- Born: 1963 (age 61–62) India
- Occupations: CEO; Journalist; Marketer;
- Years active: ~ 1988-present

= Anil Wanvari =

Indian media entrepreneur (born 1963)

Anil NM Wanvari (born 1963) is an Indian media entrepreneur who is the founder, CEO, and editor-in-chief of the Indiantelevision.com group, which he established in 1999. He is a journalist and specialist covering Indian advertising, marketing, cable TV, satellite TV, terrestrial television, and over-the-top (OTT) media service ecosystems.

Wanvari has also been involved in creating properties such as The Indian Telly Awards and The NT Awards. He is a member of the New York-based International Academy of Television Arts & Sciences.
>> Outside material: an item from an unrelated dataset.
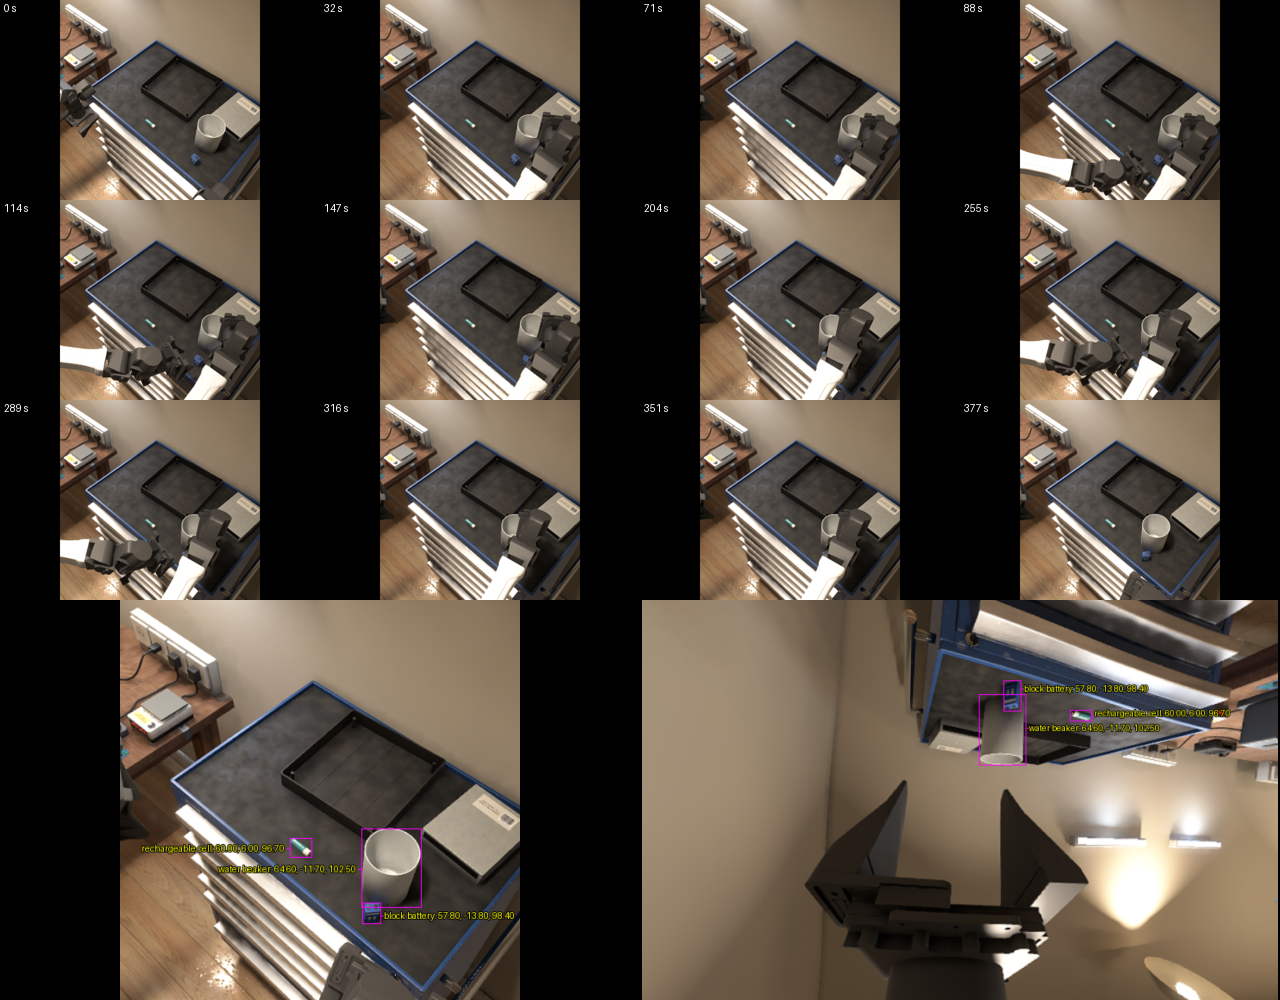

== Early life and education ==

Anil NM Wanvari was born the third of four sons of Moolchand Thakurdas Wanvari (1932-2020), an Indian businessman who migrated to India during the partition, and Neelam Wanvari (1938–2009), a homemaker. He completed his BSc in Botany from Mumbai's Jai Hind College where he received the highest marks in his class in 1983–84. He then received his master's degree in cytogenetics and plant breeding from Bombay University's Ramnarain Ruia College in 1987. Following his master's degree, Wanvari earned a diploma in journalism and mass communications from Mumbai's Xavier Institute of Communications in 1988.

== Career ==
Wanvari initially worked for publications such as the Western India Automobile Association's (WIAA's) Motoring magazine. This was followed by a six-year period at BusinessWorld magazine, where he rose from sub-editor to Assistant Editor in five years. He wrote on topics including entrepreneurship, technology, banking and finance, stock markets, media, advertising, marketing, brands, and management practices.

After six years with BusinessWorld, Wanvari began writing columns for Financial Express, on subjects such as internet, telecommunications, technology, media, advertising, and marketing. He also wrote a column on the media business for Business Standard for a couple of years.